* * *
А что же Катя, которой Жорж писал таки пронзительные письма-откровения?
Все его письма и открытки из корпуса, из последнего плавания — с берегов Африки, с острова Мадагаскар, из Гонконга бабушка хранила всю жизнь. И, спасибо ей! — я могу видеть теперь этого юношу, моего дорогого двоюродного деда: в полной мичманской форме — в белом кителе (Мадагаскар), в матроске на палубе, да вот и сам эскадренный броненосец «Суворов», стремительно движущийся к своей гибели пред моими глазами на открытке, которой сто шесть лет. А на обороте — беглые, пронзительные строчки, написанные рукой Жоржа….
Когда Жорж погиб, так страшно и геройски в Цусимском сражении, бабушка моя пережила это совсем одна — в глубоком сосредоточенном молчании, сокрыв в своем сердце на всю жизнь его образ, его письма, — и только мне — ребенку, спустя десятилетия, она могла хоть что-то сказать о своих чувствах. Но это было спустя пятьдесят лет. А пока Катя молчала…

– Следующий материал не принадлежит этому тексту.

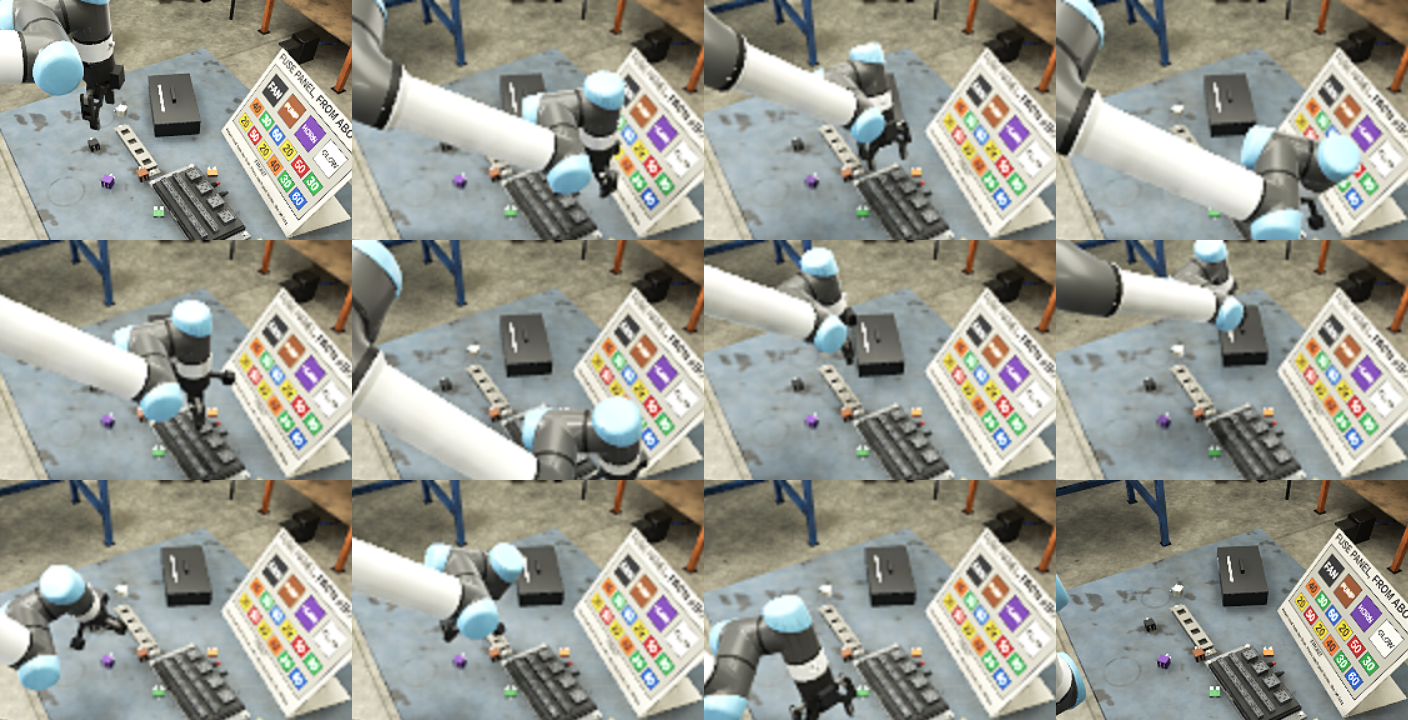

Мне передалось от бабушки какое-то особенно трепетное отношение к памяти Жоржа. Его письма-исповеди из корпуса, его открытки, запечатлевшие мученическую Голгофу русской эскадры вплоть до ее уничтожения в свинцовых водах Цусимского пролива, и последнее предсмертное одиночество брошенных тогда Россией моряков, их беспримерный героизм и ужас бойни, который переживали их сердца в последние часы и минуты жизни, — все это хранится теперь у меня. Быть может, и откликнется, и помолится и прольет и в наше холодное время слезу какое-нибудь доброе русское сердце о той, более ста лет назад пережитой и, наверное, уже подзабытой великой русской боли…
Спит Гаолян,
Сопки покрыты мглой…
На сопках Маньчжурии воины спят,
И русских не слышно слез…
Страшно вокруг,
Лишь ветер на сопках рыдает
Порой из-за туч выплывает луна,
Могилы солдат освещает.
Белеют кресты
Далеких героев прекрасных.
И прошлого тени кружатся вокруг,
Твердят нам о жертвах напрасных.
Средь будничной тьмы,
Житейской обыденной прозы,
Забыть до сих пор мы не можем войны,
И льются горючие слезы.
Героев тела
Давно уж в могилах истлели,
А мы им последний не отдали долг
И вечную память не спели…
Плачет, плачет мать родная
Плачет молодая жена,
Плачет вся Русь, как один человек
Злой рок и судьбу кляня…
Бабушка иногда — редко — садилась за рояль и наигрывала этот чудный вальс «На сопках Маньчжурии». На пюпитре стояли старые истрепанные ноты 1907 года и там были и стихи, написанные Степаном Скитальцем на замечательную музыку героя Русско-Японской войны Ильи Шатрова. Ноты вальса появились в 1907 году. Верочка играть не любила, у нее не было слуха. Разучила новый вальс Катя. Да и везде его уже играли духовые оркестры, его слушала, пела и даже кружилась под него со слезами уже вся Россия. Это ведь был не вальс, это был русский реквием, плач, и в нем оплакивала Русь своих сыновей, и тех, которые нашли покой на сопках Маньчжурии, и тех, кто, как Жорж, не обрели иного последнего пристанища, кроме черных глубин чужих свинцовых вод Цусимы, а потом памятных плит дивного храма, но и того вскоре порушенного. Плакала всегда и я, маленькая, когда слышала этот вальс.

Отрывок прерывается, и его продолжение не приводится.